Un soir, en quittant Rindaw, il avertit ces dames qu'il craignait de ne pas les revoir le lendemain; il vouloir aller lui-même à la ville prochaine chercher des lettres importantes qu'il attendait avec impatience…… Mais, ajouta-t-il d'un ton plus animé qu'à l'ordinaire, on voudra bien me permettre de venir après-demain matin me dédommager de cette journée perdue. La chanoinesse l'invita pour le déjeuner; Caroline l'accompagna jusqu'au jardin, et ils se séparèrent avec l'impatience d'être au surlendemain.

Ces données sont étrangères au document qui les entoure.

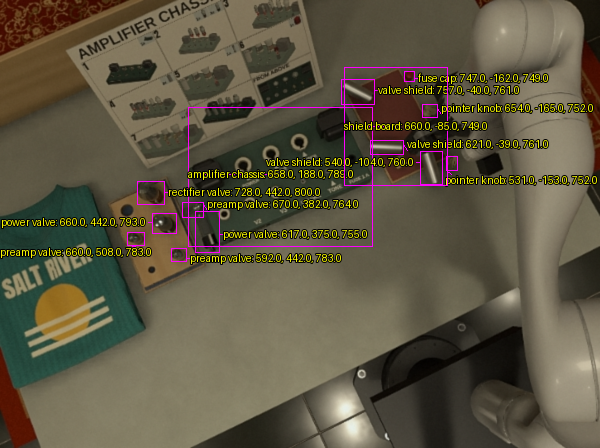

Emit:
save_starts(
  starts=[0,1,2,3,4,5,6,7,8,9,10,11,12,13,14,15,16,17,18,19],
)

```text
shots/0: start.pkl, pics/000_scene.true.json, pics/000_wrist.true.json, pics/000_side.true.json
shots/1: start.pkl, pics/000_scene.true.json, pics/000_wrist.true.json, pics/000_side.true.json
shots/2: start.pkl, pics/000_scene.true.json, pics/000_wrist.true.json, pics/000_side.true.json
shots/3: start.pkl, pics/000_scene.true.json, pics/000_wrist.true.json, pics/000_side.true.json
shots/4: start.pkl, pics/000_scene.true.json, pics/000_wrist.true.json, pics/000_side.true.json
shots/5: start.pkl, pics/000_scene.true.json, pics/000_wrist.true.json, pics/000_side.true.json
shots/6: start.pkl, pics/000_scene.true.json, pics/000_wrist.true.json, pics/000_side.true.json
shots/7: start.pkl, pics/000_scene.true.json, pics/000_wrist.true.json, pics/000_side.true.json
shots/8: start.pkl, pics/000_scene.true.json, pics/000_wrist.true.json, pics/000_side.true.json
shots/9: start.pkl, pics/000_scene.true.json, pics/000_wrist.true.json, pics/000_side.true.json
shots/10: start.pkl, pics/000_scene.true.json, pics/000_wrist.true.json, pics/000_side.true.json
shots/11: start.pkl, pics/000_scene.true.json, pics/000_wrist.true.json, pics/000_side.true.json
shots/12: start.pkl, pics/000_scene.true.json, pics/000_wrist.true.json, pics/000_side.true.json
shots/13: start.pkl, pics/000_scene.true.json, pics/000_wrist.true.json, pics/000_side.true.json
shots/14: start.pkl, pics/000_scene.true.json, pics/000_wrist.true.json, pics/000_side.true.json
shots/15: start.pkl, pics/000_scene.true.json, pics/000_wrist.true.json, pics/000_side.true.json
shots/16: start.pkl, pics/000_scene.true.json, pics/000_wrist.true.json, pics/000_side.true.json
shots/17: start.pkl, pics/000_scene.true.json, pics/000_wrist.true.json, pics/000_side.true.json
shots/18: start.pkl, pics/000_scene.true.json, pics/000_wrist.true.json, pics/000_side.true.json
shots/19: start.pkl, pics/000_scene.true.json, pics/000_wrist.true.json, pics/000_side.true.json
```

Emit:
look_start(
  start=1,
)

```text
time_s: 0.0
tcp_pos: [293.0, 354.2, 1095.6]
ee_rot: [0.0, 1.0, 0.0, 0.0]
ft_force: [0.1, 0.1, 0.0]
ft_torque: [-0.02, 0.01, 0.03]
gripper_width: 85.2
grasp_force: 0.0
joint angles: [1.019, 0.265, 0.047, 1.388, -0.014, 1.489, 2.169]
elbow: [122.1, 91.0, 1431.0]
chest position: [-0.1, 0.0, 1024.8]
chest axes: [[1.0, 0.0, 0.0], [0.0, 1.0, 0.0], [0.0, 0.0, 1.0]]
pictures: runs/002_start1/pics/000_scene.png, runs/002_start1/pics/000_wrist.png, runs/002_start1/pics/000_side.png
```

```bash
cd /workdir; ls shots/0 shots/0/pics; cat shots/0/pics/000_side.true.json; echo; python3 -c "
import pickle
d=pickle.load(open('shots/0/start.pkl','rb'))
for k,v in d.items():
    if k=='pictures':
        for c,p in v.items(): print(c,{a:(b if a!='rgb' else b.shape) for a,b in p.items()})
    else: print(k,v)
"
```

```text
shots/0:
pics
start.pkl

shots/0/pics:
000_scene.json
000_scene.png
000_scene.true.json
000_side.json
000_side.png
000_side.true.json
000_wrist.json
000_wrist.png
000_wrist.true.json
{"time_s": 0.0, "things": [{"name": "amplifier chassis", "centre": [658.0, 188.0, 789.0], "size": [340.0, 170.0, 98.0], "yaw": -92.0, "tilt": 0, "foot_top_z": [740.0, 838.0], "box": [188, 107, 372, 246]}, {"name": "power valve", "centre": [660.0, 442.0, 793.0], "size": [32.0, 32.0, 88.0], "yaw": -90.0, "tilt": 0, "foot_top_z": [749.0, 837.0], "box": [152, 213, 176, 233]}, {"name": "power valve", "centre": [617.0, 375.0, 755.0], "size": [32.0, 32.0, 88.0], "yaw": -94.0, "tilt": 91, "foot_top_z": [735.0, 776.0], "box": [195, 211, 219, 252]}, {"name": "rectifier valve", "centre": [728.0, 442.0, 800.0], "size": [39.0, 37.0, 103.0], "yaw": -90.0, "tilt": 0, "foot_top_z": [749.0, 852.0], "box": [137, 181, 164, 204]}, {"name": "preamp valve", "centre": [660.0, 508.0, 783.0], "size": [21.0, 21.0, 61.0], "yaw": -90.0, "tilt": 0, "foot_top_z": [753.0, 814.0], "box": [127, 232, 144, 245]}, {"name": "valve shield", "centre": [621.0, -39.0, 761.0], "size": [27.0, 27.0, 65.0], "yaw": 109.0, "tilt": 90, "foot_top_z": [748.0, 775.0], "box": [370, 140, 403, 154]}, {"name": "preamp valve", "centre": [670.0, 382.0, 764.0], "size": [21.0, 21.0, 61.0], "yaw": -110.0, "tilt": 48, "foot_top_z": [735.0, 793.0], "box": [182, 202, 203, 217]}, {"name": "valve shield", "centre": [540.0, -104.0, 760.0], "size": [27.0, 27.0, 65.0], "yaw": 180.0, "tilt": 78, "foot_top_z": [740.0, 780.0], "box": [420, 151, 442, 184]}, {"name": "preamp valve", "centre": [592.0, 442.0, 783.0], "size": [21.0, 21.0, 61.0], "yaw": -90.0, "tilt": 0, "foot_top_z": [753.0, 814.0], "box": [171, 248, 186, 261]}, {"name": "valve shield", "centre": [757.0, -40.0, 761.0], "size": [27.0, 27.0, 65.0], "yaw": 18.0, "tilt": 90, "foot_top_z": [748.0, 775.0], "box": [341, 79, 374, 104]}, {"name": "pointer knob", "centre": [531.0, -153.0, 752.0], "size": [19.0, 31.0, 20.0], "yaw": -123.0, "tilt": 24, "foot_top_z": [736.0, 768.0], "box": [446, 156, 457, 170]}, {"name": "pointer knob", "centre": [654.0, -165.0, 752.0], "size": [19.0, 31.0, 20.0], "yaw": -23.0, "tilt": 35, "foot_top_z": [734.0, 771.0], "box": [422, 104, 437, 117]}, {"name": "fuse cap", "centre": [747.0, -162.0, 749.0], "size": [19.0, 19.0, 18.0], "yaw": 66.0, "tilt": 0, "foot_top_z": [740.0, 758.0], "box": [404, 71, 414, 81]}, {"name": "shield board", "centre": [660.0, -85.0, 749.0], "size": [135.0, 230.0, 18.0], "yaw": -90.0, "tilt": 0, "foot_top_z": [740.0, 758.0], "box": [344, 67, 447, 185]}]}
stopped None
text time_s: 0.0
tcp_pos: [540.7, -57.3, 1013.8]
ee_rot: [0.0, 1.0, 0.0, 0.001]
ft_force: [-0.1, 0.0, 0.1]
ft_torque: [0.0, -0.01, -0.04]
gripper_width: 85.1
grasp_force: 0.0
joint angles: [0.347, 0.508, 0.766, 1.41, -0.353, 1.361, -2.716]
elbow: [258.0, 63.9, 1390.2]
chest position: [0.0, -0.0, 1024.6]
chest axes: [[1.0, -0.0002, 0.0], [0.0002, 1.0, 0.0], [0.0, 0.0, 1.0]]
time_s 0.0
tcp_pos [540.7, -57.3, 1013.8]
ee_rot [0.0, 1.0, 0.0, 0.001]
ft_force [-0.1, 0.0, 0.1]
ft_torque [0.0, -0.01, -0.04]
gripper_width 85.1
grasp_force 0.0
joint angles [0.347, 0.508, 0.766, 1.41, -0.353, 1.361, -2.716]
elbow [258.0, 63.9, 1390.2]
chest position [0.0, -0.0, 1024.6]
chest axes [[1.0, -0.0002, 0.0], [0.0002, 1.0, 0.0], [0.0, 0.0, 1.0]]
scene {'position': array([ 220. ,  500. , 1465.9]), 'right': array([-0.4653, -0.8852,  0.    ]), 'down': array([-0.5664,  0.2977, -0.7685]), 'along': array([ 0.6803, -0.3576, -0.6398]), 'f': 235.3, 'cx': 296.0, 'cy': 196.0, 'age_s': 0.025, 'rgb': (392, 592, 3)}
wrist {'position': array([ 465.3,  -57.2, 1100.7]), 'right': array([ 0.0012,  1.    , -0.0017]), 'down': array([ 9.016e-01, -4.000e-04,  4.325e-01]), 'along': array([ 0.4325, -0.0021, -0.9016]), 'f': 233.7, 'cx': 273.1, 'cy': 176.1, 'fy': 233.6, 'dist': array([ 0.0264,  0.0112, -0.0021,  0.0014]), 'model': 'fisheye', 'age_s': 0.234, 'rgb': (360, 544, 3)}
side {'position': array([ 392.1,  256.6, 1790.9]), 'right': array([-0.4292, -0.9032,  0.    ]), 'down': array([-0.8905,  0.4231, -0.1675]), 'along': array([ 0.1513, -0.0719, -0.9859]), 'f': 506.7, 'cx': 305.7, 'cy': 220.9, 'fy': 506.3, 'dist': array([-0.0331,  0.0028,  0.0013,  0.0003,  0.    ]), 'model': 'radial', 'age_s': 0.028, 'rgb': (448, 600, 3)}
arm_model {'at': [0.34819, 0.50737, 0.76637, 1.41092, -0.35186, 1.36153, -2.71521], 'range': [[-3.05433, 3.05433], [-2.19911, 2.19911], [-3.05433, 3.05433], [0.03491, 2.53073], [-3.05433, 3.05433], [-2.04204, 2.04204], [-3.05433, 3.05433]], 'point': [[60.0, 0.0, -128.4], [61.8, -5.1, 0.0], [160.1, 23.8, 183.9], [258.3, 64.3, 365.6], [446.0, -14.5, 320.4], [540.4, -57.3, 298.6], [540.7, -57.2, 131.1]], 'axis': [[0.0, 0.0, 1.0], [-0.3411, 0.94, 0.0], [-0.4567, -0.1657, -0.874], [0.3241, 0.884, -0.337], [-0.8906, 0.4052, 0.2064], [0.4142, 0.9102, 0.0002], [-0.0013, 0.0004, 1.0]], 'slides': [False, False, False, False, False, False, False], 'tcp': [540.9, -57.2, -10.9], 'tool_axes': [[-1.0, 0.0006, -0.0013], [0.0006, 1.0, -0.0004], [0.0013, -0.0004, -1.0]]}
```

Cette journée du lendemain, la première, depuis plus de deux mois, qu'on avait passée sans voir Lindorf, leur parut longue à toutes les deux. La bonne chanoinesse l'aimait au point que, sans son amitié pour Caroline, qui dominait cependant toujours, il n'aurait, je pense, tenu qu'à lui de remplacer entièrement le chambellan dans son coeur; elle assurait du moins qu'il le lui rappelait à chaque instant, tel qu'il était dans le temps de leurs amours. — "Mon père a donc bien changé? disait Caroline. — Hélas! oui, mon enfant. Tel que tu le vois, il était charmant, et il m'aimait à l'idolâtrie… Si ta mère n'avait pas été aussi riche…, jamais, j'en suis sûre, il ne m'aurait abandonnée. Mais ce cher chambellan était un peu trop ambitieux. — Ah! pensa Caroline avec douleur, il n'a donc pas changé; et sa pauvre fille aussi est la victime de cette cruelle ambition à laquelle il a toujours sacrifié."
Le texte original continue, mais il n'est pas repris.